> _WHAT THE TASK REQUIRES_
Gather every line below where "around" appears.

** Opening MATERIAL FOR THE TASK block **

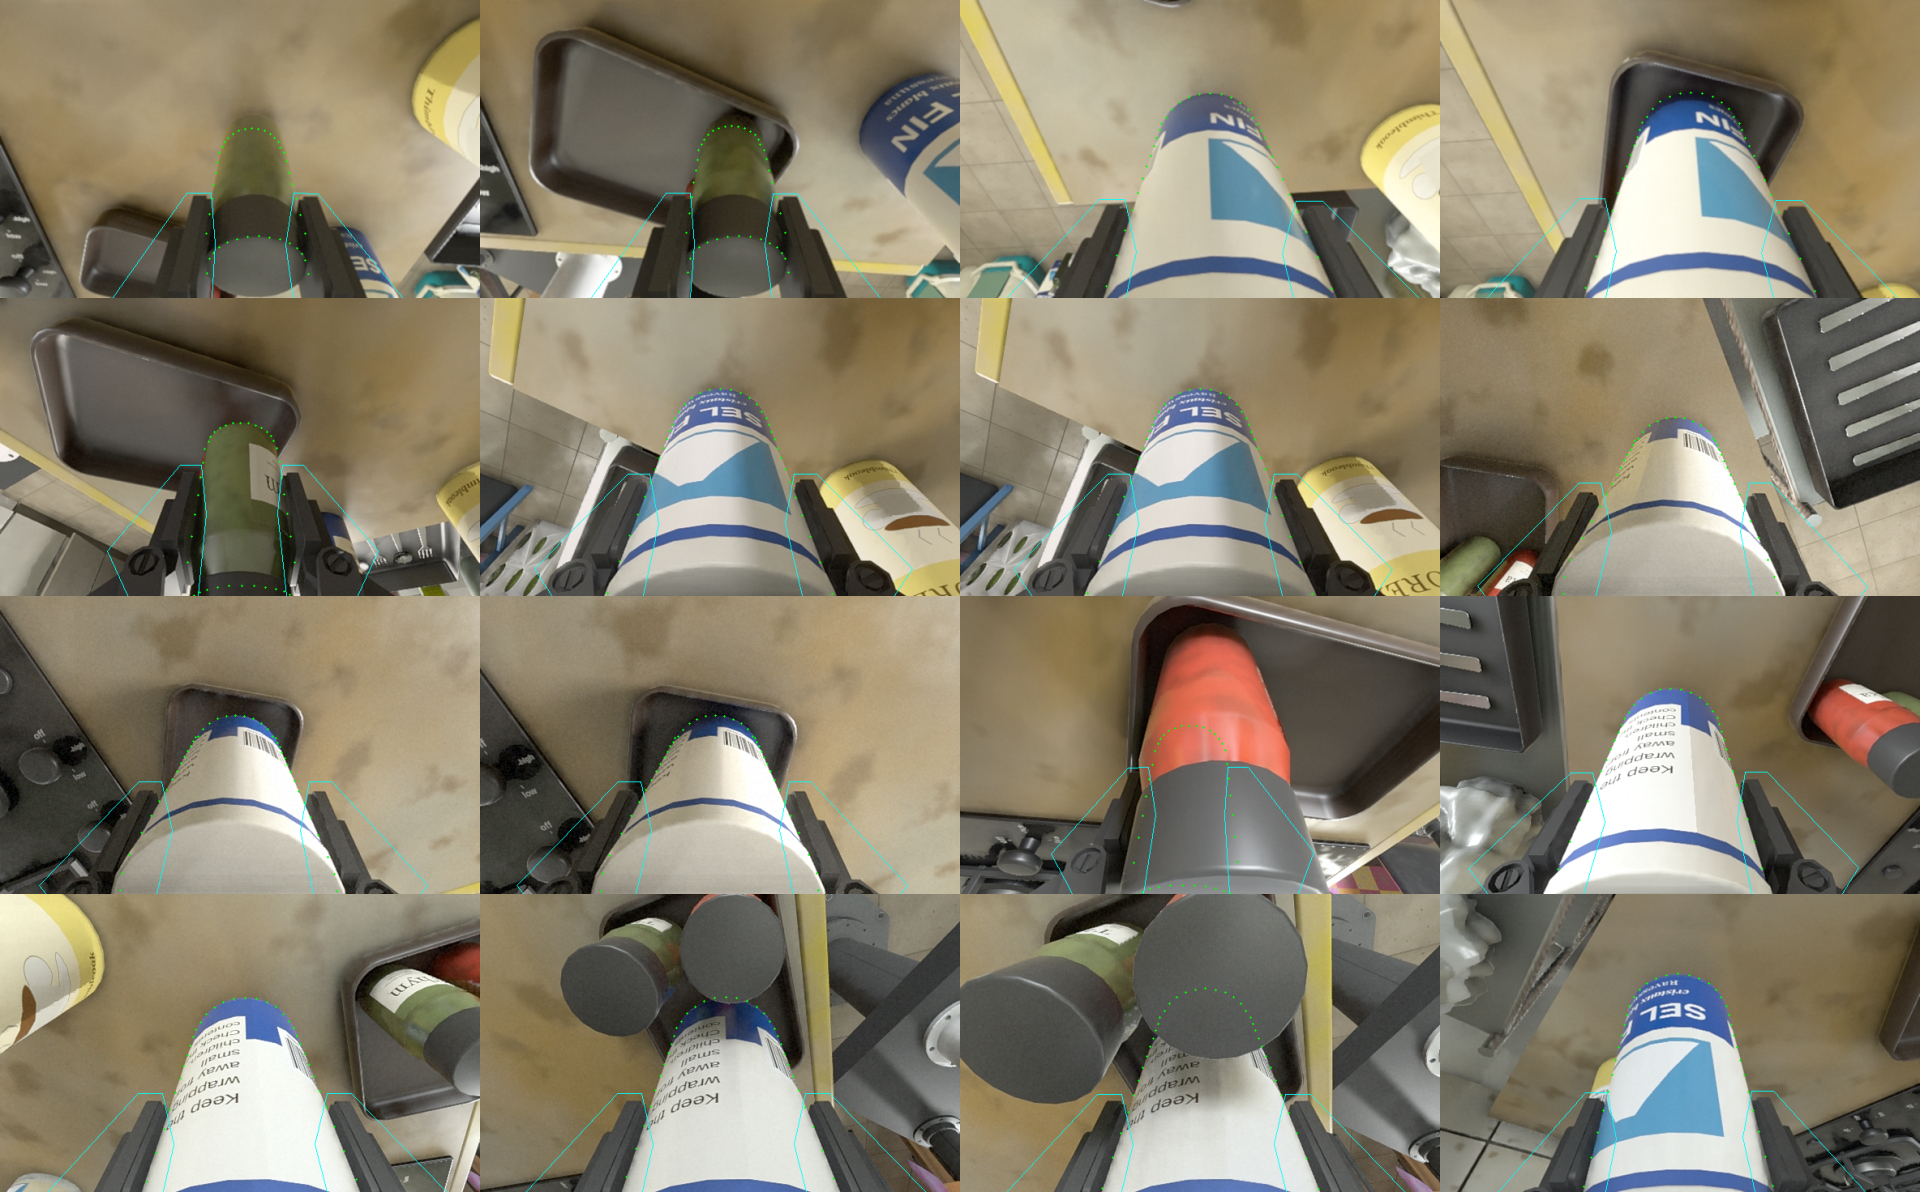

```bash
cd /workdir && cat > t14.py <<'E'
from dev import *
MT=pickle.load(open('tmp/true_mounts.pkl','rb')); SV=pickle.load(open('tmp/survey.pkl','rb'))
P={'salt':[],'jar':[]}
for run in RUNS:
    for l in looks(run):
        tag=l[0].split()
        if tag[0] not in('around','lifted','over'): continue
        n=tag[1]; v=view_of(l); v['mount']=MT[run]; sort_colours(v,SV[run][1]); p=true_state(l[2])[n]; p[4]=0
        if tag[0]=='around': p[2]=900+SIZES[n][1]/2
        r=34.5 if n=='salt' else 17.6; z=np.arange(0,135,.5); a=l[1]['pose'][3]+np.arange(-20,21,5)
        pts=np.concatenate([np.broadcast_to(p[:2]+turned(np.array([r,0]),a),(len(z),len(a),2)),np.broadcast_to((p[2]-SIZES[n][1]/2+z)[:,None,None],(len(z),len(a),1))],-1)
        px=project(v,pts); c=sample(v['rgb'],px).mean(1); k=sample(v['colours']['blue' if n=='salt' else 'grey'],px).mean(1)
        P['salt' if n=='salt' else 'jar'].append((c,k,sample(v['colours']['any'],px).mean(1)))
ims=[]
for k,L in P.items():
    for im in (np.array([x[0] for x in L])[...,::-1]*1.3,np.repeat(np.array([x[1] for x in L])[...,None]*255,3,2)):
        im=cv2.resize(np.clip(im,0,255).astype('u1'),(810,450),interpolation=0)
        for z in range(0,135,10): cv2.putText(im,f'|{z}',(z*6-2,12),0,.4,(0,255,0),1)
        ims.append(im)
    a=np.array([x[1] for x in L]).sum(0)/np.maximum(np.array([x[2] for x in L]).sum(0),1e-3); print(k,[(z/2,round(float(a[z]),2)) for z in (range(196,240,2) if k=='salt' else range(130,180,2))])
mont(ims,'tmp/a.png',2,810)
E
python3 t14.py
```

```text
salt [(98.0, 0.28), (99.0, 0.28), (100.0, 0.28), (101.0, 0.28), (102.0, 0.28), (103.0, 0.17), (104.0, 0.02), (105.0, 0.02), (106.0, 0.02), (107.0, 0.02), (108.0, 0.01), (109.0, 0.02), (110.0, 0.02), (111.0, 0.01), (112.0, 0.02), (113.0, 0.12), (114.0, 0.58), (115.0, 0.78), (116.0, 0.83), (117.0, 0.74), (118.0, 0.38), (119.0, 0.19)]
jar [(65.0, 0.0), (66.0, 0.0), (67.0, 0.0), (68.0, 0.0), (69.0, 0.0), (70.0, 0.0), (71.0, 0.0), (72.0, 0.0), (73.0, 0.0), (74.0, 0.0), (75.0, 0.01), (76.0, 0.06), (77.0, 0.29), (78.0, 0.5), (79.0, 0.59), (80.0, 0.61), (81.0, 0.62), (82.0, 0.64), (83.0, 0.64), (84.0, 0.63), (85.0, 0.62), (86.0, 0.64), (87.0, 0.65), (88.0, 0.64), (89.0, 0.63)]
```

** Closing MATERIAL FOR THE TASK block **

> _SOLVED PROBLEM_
        if tag[0] not in('around','lifted','over'): continue
        if tag[0]=='around': p[2]=900+SIZES[n][1]/2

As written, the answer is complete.